Ya en la recta final, Lole templa la voz para entrar en los Tangos canasteros, tangos de Triana, con esa cadencia tan negra con la que solo en Triana quedaron impregnados y, tras ellos, nos lleva al norte de África materno con las letras en árabe a las que nos unimos como si las entendiésemos de manera nativa. Y, ya que estamos animados al ritmo de los tangos, seguimos con las famosas y recordadas bulerías del Romero verde, cargadas de olés espontáneos entre un público que poco a poco se fue soltando, igual que ellos. Finalmente, la guitarra comienza con lo que parece la Gnossienne: No 1. de Erik Satie para encarar Al Mutamid en un ensamble que les queda más que sugerente. Lole y esos quiebros de voz que siempre estremecerán a pesar de los años, mientras la guitarra sigue con sus engarces de Gnossienne entre estrofa y estrofa y, en un suspiro y un hilo de voz, se ha ido la velada sin darnos cuenta, a excepción de la sensación de baños árabes con sauna a máxima temperatura. Pero la gente no les permitió retirarse y tocó echar el resto, como mandan los cánones, con unas letrillas por bulerías dedicadas a La Negra, su madre, que, ya sí, sirvieron para cerrar la noche.

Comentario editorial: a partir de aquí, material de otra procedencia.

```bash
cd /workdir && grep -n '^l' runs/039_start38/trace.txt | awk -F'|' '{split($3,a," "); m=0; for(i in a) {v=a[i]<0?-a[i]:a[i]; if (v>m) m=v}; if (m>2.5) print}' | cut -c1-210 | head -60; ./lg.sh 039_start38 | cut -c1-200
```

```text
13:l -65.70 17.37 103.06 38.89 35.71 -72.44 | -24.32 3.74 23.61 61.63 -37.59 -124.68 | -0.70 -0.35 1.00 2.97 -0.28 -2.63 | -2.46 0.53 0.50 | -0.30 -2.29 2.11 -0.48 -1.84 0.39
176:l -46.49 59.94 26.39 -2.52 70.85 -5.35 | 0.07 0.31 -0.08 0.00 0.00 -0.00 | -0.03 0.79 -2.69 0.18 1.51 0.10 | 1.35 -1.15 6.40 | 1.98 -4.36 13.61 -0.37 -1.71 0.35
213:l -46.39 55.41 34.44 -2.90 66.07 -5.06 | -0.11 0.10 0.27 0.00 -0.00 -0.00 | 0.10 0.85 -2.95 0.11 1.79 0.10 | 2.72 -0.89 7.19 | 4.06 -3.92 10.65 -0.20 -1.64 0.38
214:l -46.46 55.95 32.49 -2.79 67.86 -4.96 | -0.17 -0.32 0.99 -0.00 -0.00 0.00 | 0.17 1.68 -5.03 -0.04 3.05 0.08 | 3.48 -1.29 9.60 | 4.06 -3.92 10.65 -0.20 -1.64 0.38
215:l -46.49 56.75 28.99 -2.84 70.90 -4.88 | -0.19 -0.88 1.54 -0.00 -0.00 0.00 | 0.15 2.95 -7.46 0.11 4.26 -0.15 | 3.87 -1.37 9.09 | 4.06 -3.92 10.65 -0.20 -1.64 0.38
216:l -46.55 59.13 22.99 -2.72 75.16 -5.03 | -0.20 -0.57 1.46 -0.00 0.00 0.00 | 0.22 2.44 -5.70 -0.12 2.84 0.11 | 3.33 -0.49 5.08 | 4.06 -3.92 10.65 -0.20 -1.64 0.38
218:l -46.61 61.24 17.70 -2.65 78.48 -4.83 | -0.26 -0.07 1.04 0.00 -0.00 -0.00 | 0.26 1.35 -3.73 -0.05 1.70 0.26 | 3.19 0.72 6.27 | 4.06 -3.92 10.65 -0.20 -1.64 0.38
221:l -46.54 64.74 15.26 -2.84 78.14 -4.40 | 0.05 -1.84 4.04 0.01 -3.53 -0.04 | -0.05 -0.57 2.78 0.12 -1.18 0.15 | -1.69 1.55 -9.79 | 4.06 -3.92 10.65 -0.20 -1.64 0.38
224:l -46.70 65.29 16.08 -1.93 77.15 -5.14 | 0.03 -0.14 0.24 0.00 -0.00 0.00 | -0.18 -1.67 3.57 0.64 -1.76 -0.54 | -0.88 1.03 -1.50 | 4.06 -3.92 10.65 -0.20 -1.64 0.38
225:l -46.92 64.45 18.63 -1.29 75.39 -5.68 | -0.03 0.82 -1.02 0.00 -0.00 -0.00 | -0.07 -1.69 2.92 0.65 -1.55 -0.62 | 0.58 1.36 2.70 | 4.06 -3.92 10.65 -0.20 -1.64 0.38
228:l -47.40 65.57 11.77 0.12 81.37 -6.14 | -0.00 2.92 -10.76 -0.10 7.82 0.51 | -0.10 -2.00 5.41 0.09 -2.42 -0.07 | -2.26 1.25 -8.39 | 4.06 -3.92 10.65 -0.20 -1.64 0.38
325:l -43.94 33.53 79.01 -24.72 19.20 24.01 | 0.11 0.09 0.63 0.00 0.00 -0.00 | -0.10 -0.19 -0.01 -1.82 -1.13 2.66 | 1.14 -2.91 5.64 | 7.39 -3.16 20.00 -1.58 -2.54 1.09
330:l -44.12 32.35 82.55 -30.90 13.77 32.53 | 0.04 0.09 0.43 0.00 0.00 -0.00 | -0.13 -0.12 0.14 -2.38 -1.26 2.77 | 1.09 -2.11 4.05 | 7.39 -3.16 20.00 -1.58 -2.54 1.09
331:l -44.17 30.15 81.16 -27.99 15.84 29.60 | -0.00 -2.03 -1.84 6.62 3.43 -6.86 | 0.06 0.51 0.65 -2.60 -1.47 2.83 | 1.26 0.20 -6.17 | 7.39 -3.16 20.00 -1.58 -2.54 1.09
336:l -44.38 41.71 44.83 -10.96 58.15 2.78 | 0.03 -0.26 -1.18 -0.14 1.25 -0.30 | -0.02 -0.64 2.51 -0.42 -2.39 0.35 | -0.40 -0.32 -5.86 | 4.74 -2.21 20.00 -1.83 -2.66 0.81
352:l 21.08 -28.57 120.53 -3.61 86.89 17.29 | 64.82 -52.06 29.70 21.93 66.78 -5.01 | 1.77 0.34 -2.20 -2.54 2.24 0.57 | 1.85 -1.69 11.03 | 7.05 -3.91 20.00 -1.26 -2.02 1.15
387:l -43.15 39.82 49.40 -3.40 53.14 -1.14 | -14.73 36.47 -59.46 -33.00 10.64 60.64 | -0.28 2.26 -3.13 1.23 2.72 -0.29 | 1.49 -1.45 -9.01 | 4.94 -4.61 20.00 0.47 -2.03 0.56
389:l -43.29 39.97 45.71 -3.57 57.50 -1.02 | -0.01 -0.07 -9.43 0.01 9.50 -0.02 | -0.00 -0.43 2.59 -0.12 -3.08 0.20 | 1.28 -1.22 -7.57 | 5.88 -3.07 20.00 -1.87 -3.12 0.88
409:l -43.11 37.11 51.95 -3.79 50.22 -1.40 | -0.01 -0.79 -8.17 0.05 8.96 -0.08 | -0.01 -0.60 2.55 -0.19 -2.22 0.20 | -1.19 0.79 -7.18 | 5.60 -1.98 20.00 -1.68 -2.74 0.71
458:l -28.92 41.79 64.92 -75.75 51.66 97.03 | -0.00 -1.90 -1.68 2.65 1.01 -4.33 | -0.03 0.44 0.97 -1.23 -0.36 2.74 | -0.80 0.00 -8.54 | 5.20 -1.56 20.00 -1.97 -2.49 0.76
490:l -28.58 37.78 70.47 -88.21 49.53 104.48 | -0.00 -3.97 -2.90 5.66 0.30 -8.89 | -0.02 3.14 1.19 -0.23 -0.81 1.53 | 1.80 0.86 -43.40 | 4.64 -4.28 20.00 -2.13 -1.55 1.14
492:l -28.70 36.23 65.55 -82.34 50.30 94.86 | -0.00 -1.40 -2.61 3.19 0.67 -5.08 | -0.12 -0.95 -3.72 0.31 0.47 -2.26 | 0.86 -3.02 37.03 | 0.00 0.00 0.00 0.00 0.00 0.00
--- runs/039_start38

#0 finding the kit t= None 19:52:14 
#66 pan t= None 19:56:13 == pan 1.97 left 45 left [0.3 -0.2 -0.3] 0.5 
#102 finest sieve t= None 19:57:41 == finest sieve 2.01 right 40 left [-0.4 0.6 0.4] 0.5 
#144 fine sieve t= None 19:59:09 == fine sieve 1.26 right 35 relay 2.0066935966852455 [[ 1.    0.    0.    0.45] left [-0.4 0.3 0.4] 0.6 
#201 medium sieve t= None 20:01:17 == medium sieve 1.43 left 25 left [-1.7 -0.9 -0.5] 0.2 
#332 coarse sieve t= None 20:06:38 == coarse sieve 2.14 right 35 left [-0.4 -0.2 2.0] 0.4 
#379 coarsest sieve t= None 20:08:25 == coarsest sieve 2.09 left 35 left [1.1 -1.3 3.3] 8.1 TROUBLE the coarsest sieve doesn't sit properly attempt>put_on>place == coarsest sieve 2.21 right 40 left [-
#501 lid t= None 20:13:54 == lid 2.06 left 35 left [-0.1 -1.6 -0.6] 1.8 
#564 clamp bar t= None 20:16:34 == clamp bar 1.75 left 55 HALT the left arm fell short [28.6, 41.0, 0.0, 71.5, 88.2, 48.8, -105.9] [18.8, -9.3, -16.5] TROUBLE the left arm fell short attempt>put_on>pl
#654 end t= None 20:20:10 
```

Una vez se habían marchado definitivamente, confirmamos esa sensación previa de que nos tocaba vivir algo significativo, especialmente en lo simbólico que supone este inicio de ciclo y con un público que perfectamente podría haber seguido la noche en cualquiera de las sesiones habituales de la programación de la sala. En parte es solo consecuencia de algo que ya adelantamos hace un año con nuestro artículo sobre el flamenco más disruptivo de 2022 y que podría haber tenido continuación en 2023. Algo se está moviendo otra vez en el panorama musical de este país y lo que empezó como un inocente «roneo» empieza a dar sus frutos por encima de la ya presente cuota de mestizaje con lo popular. Este concierto y este ciclo es la clara demostración de que se puede hablar de flamenco, creemos que con mayúsculas, partiendo de lo ortodoxo y sin necesidad de recurrir obligatoriamente al manido concepto de la fusión. Porque lo que se disfrutó el jueves fue solo eso, un recital de flamenco, con todas sus palabras, en una sala de conciertos de rock y electrónica.